Personal information
- Full name: Robert George Dunnett Howell
- Born: 23 January 1877 Edmonton, Middlesex, England
- Died: 27 September 1942 (aged 65) Sydenham, London, England
- Batting: Unknown

Domestic team information
- 1900: Sussex
- 1898–1899: Cambridge University

Career statistics
| Competition | First-class |
| Matches | 3 |
| Runs scored | 14 |
| Batting average | 2.80 |
| 100s/50s | –/– |
| Top score | 7 |
| Balls bowled | – |
| Wickets | – |
| Bowling average | – |
| 5 wickets in innings | – |
| 10 wickets in match | – |
| Best bowling | – |
| Catches/stumpings | –/– |
- Source: Cricinfo, 7 October 2012

= Robert Howell (cricketer) =

English cricketer

Robert George Dunnett Howell (23 January 1877 - 27 September 1942) was an English cricketer. Howell's batting style is unknown. He was born at Edmonton, Middlesex.

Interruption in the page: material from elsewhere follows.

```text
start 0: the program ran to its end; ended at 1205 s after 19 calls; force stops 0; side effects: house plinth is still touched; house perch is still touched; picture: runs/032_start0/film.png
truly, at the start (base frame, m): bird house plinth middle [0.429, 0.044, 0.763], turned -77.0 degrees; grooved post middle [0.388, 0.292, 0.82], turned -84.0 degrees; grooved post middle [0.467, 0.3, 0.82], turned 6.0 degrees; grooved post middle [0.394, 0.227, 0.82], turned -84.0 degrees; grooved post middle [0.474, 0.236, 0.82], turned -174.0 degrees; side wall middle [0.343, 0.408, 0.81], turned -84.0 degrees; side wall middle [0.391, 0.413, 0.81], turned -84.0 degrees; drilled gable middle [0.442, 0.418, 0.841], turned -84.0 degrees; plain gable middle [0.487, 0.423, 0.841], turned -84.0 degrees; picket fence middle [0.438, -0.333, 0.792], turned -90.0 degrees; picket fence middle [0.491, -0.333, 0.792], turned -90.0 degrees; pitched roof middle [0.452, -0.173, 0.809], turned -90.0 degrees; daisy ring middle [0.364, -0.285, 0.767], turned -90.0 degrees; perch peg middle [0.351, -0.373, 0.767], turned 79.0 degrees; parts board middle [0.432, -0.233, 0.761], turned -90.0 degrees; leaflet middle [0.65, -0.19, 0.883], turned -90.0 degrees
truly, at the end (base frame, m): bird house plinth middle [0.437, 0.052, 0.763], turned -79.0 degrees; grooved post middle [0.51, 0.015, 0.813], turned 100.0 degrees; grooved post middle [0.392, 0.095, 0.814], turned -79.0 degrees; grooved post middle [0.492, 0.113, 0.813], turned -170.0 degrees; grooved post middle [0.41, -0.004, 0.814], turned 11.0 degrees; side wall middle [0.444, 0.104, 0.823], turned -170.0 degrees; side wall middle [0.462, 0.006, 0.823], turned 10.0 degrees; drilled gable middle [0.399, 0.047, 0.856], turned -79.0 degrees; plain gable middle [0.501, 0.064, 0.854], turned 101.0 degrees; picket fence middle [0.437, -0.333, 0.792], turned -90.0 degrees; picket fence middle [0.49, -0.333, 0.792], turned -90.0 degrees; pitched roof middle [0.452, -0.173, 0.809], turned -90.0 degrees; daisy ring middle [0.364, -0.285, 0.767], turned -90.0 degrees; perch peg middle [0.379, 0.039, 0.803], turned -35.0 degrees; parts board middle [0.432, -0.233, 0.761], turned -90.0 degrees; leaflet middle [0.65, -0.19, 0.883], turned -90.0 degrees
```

While undertaking studies at Emmanuel College, Cambridge, Howell made his first-class debut for Cambridge University against Hampshire at Fenner's in 1898. He made a second first-class appearance for the university in the following season against the Marylebone Cricket Club at Fenner's. In 1900, he made a single first-class appearance for Sussex against Cambridge University at the County Ground, Hove. Howell had little success in his three first-class appearances, scoring a total of 14 runs.

He died at Sydenham, London, on 27 September 1942.